La subida es exigente, pero coronar su plataforma caliza te otorga unas vistas de 360 grados que abarcan gran parte de la Sierra del Segura y la de Alcaraz. Además, el entorno de Bogarra cuenta con la certificación de Destino Turístico Starlight (especialmente cerca de la Ermita del Cristo de San Felices).

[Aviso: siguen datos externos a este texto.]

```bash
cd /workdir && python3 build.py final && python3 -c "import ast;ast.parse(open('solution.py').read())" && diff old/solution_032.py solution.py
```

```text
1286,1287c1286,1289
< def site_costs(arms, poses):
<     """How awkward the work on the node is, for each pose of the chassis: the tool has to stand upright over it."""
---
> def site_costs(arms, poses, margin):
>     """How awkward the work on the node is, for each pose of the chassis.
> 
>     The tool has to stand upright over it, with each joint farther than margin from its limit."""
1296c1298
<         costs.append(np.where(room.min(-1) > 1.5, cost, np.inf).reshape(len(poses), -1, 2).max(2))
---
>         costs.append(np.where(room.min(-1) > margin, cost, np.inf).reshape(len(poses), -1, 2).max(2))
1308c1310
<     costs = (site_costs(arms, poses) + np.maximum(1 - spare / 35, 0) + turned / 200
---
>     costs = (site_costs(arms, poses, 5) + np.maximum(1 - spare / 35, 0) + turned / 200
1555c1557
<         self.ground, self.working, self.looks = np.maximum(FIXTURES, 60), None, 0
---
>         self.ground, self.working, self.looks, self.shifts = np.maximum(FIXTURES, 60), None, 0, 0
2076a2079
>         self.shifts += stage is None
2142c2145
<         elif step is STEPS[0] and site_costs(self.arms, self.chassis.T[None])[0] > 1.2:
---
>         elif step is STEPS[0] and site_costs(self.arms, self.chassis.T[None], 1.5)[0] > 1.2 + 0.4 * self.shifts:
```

Al no tener contaminación lumínica, pasar una noche aquí arriba mirando las estrellas es lo más parecido a flotar en mitad del espacio.

Gastronomía de montaña: El arte de reponer fuerzas

Una jornada de senderismo, escalones y aire puro despierta el apetito del más pintado. En Bogarra se come como se vive: con honestidad, tradición y sin prisas. No te marches sin sentarte en un restaurante local y pedir:

  • Gazpacho Manchego de monte: Un guiso contundente de caza menor (conejo, perdiz) que se sirve sobre la típica torta cenceña y que te resucita al primer bocado.

  • Atascaburras: La receta serrana por excelencia a base de patata, bacalao, ajo, huevo duro y nueces.

  • Cordero Segureño: Asado o a la brasa, es una carne con una jugosidad y un sabor espectaculares gracias a los pastos de la zona.

¿Por qué elegir Bogarra?

Vivimos en un mundo hiperconectado donde a veces cuesta encontrar lugares que conserven su autenticidad intacta. Bogarra es uno de esos reductos. Es un destino que te obliga a bajar el ritmo, a tocar la piedra, a mojarte las manos en el río y a entender que el arte y la naturaleza no son cosas separadas, sino dos lenguajes que aquí aprendieron a hablar a la vez.

Prepara un calzado cómodo con buen agarre, mete una botella de agua en la mochila y déjate seducir por el pueblo que convirtió sus montañas en un museo imperecedero. Te prometo que la Sierra del Segura se te va a quedar grabada en el corazón.